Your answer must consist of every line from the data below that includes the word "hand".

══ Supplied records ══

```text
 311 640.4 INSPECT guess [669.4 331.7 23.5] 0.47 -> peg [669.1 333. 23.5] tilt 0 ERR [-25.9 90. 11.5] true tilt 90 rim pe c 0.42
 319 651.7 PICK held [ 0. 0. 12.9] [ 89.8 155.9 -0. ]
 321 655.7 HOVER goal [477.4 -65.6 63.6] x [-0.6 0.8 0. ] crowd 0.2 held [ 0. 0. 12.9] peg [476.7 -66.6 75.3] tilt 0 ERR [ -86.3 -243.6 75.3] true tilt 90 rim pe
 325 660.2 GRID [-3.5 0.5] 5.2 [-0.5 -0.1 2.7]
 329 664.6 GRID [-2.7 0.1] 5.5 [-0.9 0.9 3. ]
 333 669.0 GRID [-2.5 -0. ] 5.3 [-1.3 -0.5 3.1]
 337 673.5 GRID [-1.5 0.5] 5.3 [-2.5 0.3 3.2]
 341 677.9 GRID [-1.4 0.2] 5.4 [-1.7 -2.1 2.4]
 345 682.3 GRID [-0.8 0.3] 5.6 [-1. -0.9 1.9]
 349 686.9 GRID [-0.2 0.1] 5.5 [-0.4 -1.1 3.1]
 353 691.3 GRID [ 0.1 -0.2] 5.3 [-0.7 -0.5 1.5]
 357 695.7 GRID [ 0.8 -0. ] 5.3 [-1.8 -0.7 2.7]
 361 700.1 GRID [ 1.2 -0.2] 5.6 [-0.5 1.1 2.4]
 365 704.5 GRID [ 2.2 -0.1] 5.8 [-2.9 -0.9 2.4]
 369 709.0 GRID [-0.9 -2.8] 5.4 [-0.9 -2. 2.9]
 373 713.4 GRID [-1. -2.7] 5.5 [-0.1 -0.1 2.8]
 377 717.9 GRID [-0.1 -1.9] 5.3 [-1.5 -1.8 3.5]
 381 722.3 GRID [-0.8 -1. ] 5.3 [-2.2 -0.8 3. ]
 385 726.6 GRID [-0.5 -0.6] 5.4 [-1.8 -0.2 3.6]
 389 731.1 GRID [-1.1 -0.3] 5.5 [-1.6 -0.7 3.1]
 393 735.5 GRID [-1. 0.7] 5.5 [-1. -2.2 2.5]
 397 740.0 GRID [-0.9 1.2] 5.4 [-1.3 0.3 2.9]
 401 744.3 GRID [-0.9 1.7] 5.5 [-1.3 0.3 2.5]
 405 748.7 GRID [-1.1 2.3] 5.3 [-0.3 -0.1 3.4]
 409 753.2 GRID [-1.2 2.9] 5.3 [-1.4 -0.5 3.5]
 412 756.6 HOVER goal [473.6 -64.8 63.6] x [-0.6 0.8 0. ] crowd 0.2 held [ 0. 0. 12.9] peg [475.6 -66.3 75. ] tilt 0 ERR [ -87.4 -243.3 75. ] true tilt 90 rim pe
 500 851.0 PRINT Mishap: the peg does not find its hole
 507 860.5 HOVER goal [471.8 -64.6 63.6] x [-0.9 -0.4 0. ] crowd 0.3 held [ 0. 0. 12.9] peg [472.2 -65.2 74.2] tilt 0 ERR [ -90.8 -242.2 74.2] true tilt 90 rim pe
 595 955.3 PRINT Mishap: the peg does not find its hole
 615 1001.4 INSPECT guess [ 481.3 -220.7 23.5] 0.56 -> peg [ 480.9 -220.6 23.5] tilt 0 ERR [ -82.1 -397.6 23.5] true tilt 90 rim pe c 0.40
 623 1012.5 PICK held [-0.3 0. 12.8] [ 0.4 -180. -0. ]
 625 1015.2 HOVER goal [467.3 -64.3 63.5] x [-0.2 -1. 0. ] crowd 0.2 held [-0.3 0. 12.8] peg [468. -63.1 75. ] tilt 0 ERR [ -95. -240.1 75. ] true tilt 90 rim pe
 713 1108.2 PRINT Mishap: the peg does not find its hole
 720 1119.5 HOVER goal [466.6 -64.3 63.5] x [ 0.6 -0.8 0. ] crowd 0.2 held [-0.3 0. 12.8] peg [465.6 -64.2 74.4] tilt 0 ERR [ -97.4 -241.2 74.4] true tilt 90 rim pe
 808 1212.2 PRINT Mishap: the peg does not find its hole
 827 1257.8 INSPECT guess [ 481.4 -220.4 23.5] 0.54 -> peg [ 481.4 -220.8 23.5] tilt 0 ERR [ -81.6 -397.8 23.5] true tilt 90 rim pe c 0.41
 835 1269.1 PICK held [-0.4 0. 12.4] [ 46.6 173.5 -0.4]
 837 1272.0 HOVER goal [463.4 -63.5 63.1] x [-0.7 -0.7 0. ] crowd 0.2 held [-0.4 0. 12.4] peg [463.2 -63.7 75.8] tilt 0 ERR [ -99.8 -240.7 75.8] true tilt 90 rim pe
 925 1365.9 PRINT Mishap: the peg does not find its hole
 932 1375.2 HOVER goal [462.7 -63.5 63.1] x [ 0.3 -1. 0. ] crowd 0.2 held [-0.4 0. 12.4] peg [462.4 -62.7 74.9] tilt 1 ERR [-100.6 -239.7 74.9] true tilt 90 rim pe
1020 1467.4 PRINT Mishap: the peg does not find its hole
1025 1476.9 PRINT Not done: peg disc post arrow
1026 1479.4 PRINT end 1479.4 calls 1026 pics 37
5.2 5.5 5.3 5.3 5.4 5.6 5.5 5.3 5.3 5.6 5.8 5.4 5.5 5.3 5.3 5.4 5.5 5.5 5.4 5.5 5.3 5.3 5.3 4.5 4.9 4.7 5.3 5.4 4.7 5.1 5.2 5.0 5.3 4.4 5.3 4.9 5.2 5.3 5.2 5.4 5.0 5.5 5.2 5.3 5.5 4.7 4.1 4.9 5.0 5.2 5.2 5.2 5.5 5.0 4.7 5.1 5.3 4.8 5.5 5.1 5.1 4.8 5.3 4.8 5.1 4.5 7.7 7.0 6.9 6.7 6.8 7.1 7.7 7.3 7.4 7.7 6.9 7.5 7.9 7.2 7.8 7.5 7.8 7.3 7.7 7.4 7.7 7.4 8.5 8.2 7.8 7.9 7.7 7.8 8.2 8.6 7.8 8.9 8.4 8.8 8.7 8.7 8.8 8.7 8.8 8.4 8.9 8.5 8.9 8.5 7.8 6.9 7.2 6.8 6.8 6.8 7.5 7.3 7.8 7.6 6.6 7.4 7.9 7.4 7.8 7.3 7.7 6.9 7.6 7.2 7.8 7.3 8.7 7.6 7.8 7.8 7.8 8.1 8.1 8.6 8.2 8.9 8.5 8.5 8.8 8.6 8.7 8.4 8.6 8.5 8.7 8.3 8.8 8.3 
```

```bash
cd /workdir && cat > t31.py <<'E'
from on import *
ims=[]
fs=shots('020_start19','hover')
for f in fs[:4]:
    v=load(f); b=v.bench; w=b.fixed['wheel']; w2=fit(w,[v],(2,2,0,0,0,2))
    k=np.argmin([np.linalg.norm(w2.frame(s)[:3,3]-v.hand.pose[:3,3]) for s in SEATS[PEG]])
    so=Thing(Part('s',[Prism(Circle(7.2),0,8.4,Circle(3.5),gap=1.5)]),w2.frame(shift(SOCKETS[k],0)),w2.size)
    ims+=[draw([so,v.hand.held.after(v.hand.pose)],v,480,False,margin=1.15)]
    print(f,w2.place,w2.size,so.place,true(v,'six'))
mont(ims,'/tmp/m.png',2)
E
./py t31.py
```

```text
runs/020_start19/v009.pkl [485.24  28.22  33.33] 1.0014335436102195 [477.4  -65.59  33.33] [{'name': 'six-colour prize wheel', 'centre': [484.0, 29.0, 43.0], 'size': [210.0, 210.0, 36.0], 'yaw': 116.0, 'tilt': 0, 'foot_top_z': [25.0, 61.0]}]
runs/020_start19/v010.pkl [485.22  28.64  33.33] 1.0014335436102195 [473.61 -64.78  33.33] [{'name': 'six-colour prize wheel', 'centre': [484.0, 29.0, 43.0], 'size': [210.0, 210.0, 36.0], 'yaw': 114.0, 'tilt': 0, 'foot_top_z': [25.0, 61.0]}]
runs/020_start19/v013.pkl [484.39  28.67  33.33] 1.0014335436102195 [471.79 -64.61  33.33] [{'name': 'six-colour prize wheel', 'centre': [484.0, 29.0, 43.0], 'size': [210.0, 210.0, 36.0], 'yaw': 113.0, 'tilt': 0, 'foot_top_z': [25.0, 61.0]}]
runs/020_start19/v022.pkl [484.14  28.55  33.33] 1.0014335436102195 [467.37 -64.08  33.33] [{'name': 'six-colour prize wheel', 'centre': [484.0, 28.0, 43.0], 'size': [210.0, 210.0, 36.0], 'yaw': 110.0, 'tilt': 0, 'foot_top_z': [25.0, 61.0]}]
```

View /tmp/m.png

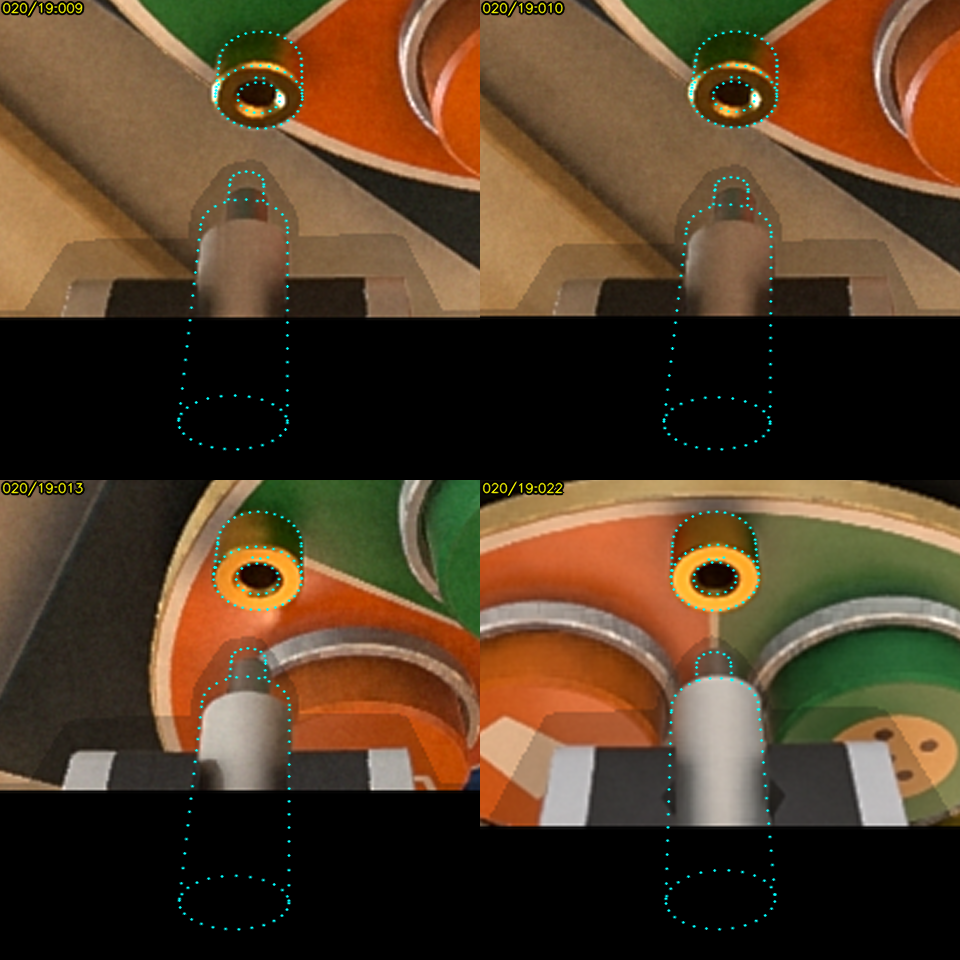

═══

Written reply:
    k=np.argmin([np.linalg.norm(w2.frame(s)[:3,3]-v.hand.pose[:3,3]) for s in SEATS[PEG]])
    ims+=[draw([so,v.hand.held.after(v.hand.pose)],v,480,False,margin=1.15)]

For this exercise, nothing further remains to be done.